Archikulture Digest

Sherlock in Love

Sherlock in Love

Book, Music and Lyrics by Tony MaCaulay

Directed by Dr. Anastacia Hawkins-Smith

Choreographed by Pamela Larson

Musical Direction and Conduction by Daniel Klintworth

Starring Jason Reichman, Bryan Snyder and Kari Ryan Furr

The Historic Cocoa Village Playhouse, Cocoa Beach, FL</strong>

If you’re looking for a big time, big budget musical, this is your extravaganza. The Cocoa Village Playhouse is a brilliantly restored 1924 movie palace complete with a purple velvet proscenium curtain, a real fly loft, an orchestra pit and crystal chandeliers. The show presented was equally as grand in scope and intention; the cast of 57 (including dancers) looked animated and polished, and the story… Well, this is a premier of a new musical, and it might need a few nips and tucks to get the run time down and reframe some story glitches.

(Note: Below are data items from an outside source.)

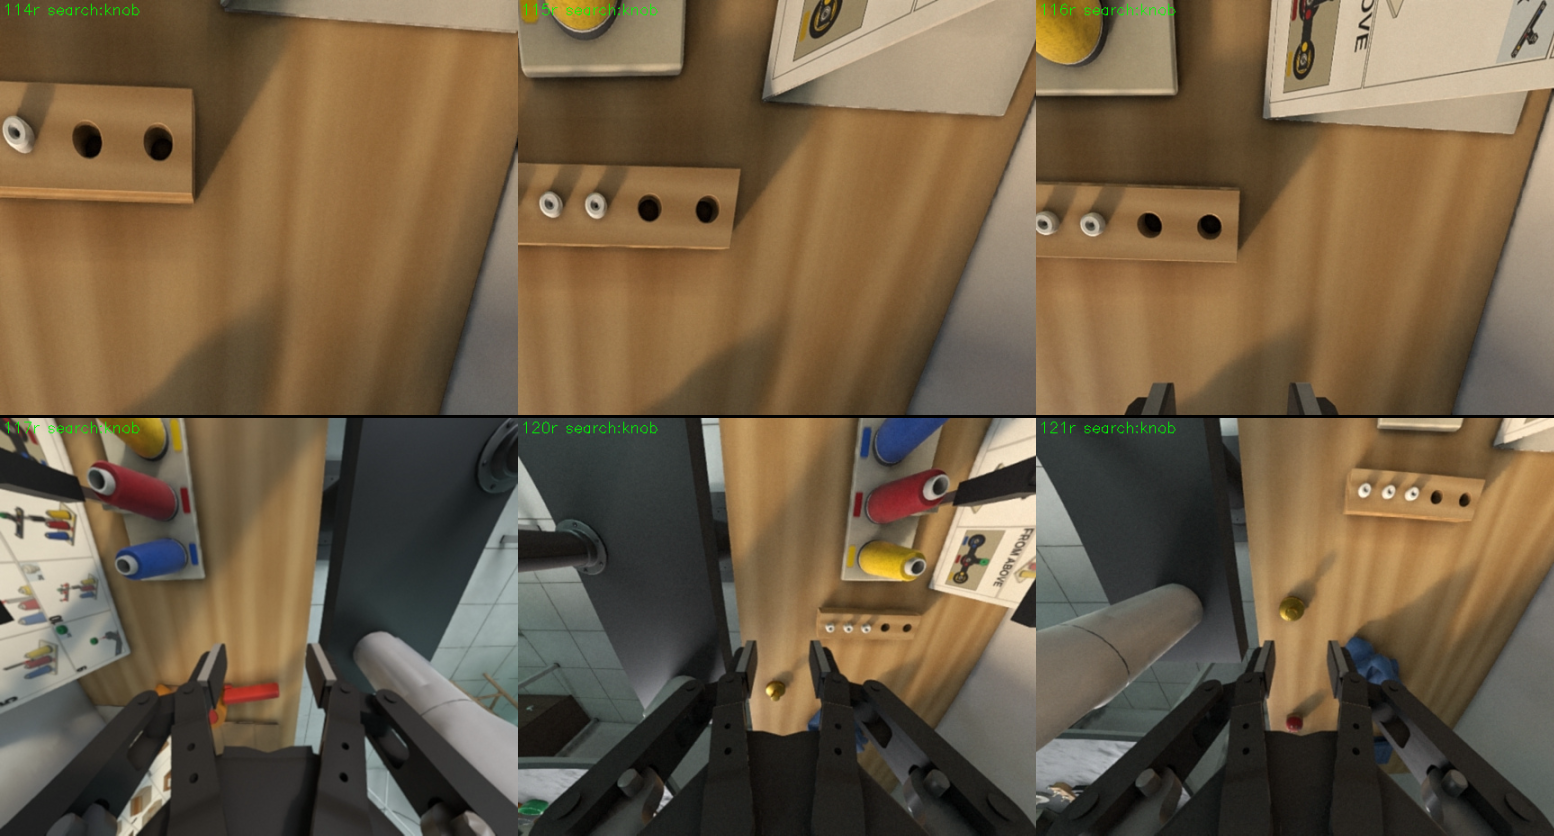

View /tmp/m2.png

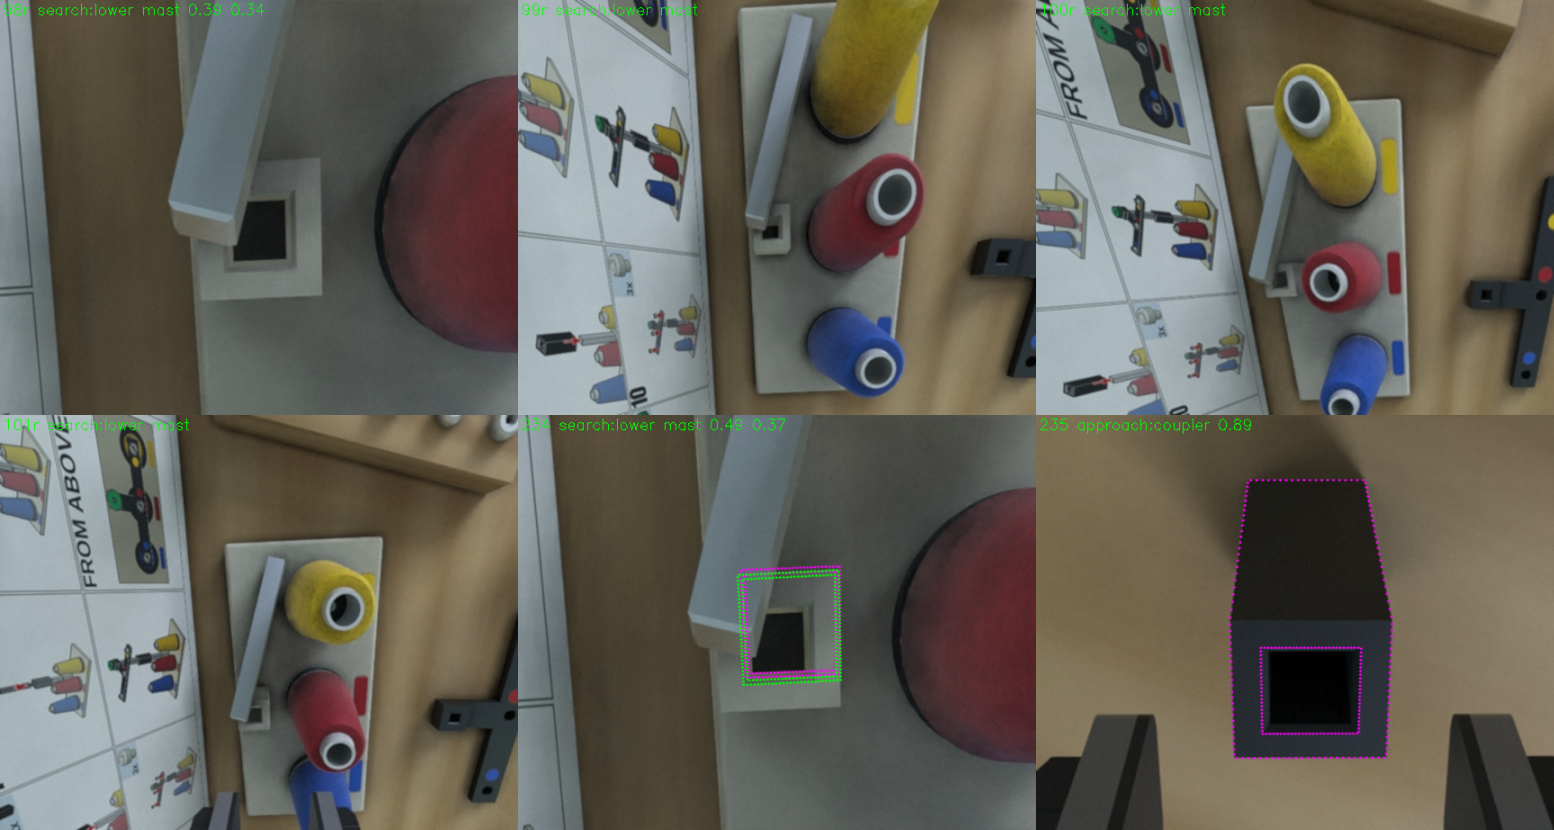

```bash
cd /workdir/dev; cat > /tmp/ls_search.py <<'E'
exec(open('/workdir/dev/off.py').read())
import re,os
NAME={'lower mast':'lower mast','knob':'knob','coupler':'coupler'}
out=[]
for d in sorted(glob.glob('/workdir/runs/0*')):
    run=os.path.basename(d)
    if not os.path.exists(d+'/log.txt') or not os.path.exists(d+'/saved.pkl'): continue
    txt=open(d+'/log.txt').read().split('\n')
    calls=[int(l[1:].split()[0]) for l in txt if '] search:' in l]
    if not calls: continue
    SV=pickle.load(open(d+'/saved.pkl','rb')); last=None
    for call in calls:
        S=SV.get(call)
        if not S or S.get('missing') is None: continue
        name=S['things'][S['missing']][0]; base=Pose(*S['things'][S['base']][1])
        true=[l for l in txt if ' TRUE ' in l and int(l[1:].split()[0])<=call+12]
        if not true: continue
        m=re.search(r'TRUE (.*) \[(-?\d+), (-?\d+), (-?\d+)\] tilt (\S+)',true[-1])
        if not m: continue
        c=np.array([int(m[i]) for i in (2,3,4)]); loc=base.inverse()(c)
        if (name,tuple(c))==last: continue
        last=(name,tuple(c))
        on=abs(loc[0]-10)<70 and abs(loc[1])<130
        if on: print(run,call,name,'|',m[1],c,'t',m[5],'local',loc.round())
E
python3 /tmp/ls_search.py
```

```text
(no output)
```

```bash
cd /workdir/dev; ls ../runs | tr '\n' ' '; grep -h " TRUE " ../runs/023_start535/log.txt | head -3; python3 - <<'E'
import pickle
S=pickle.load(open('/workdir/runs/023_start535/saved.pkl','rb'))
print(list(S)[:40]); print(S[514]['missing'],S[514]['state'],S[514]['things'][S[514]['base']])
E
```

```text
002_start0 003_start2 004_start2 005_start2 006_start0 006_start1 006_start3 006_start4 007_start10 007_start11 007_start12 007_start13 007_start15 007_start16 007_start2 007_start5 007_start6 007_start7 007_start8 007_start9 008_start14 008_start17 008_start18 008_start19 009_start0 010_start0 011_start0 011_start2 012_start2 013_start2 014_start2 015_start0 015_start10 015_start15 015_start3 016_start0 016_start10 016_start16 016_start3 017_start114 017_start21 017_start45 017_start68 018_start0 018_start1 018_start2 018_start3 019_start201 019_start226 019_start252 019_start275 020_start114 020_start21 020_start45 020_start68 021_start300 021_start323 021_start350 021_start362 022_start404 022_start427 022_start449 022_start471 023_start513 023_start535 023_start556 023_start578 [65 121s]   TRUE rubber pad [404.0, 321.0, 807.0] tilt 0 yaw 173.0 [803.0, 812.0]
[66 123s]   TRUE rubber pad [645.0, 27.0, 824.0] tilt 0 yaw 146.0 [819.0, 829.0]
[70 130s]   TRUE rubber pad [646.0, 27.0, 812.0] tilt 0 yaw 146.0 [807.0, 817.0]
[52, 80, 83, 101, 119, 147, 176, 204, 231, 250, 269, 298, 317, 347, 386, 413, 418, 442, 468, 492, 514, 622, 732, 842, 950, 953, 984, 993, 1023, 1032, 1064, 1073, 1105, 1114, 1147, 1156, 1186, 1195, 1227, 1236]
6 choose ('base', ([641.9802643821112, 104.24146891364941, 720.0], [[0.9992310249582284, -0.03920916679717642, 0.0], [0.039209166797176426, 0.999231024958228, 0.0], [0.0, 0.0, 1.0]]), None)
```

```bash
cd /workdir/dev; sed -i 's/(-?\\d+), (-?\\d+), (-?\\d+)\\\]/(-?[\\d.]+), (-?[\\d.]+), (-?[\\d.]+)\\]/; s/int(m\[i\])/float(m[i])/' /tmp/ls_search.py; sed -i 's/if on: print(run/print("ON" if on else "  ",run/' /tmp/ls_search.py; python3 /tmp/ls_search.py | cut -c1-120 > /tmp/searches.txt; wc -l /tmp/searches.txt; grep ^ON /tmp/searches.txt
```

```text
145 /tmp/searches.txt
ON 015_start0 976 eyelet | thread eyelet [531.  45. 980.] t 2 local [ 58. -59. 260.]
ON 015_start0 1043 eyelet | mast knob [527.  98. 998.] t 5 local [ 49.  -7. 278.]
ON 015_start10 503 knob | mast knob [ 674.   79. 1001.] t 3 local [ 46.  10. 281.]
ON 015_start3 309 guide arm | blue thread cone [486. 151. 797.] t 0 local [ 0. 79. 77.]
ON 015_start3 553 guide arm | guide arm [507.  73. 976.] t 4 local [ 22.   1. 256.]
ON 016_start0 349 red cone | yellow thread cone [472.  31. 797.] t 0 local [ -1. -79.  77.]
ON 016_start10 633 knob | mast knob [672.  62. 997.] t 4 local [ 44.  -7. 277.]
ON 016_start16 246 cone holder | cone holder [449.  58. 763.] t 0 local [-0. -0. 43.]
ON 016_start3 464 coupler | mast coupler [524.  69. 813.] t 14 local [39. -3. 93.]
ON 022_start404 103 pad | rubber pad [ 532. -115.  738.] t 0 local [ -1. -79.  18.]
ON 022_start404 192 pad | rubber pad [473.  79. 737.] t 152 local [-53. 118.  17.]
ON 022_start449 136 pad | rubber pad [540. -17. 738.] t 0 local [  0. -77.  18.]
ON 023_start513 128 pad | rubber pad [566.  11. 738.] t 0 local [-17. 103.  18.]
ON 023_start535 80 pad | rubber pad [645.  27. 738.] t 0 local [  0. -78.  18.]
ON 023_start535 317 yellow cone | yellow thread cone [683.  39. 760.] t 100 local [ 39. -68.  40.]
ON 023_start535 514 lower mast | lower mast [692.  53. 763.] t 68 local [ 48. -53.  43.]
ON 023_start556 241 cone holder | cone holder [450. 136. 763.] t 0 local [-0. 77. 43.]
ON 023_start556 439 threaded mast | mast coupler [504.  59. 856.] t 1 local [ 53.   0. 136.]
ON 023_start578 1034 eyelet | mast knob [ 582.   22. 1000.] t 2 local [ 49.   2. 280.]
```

Today Sherlock Holmes is essentially in the public domain, so liberties may be taken and no permissions from the Doyle estate need be asked. We meet Mr. Holmes (Reichman) and his side kick Watson (Snyder); they of course fight crime as a rich man’s hobby. Watson is about to get married, and while Holmes over-protests his absence won’t be missed, one guesses otherwise. Holmes is generally uninterested in women but might consider chanteuse Nell Valentine (Furr). She seems interested in him as well; they flirt and preen but not with any real convincing steam heat. By intermission they make a pretty couple but if they didn’t get together, each would do just fine. Their relation isn’t really what makes this a must-see; that job falls to Holmes’ pursuit of Max Gregorian (Rick Roach). Max has blood on his hands and enough dirt to blackmail the royal family and he’s the guy that gets the best lighting, the best lines, and the best knives. While Reichman is technically proficient; it’s Roach that puts fire into this tale.

While act one is overly long, act two suffers from a collage-like collection of ideas. Holmes’ Opium addiction is mentioned but fails to be a significant plot point. Housekeeper Mrs. Hudson (Dorothy Wright) sings a song about Holmes and his eccentricities that belongs nearer the beginning. Most amazingly, only after Sherlock and Nell agree to a union, we discover a deep dark secret in her past; just before the final song which I regard as unfair to the audience. Midway through Act Two, Oscar Wilde (Dillon Giles) drops by to assist Homes. Wilde is a quicker wit, and Holmes carefully breaks the 4th wall to explain to him “That’s not how this works.” So, is this a Holmes parody, or a Holmes adaptation?

None of these faults are serious, they just show a script that not completely polished. There are several really great songs in “Sherlock”: “Jack the Ripper” and “I’ll Be a Lady Soon” are excellent, as is the charm song “Not Tonight, Josephine.” There are other colorful characters filling in the corners: James Spiva’s “Red” Brannigan was an excellent minor crime lord, and Sam Henderson has a minor role as the inexplicable politician Jack Craddock who belts “Great and Glorious Town.” This is a great and glorious show packed with spectacle but in need of some dusting and cleaning. With a little work is can go from goodness to greatness.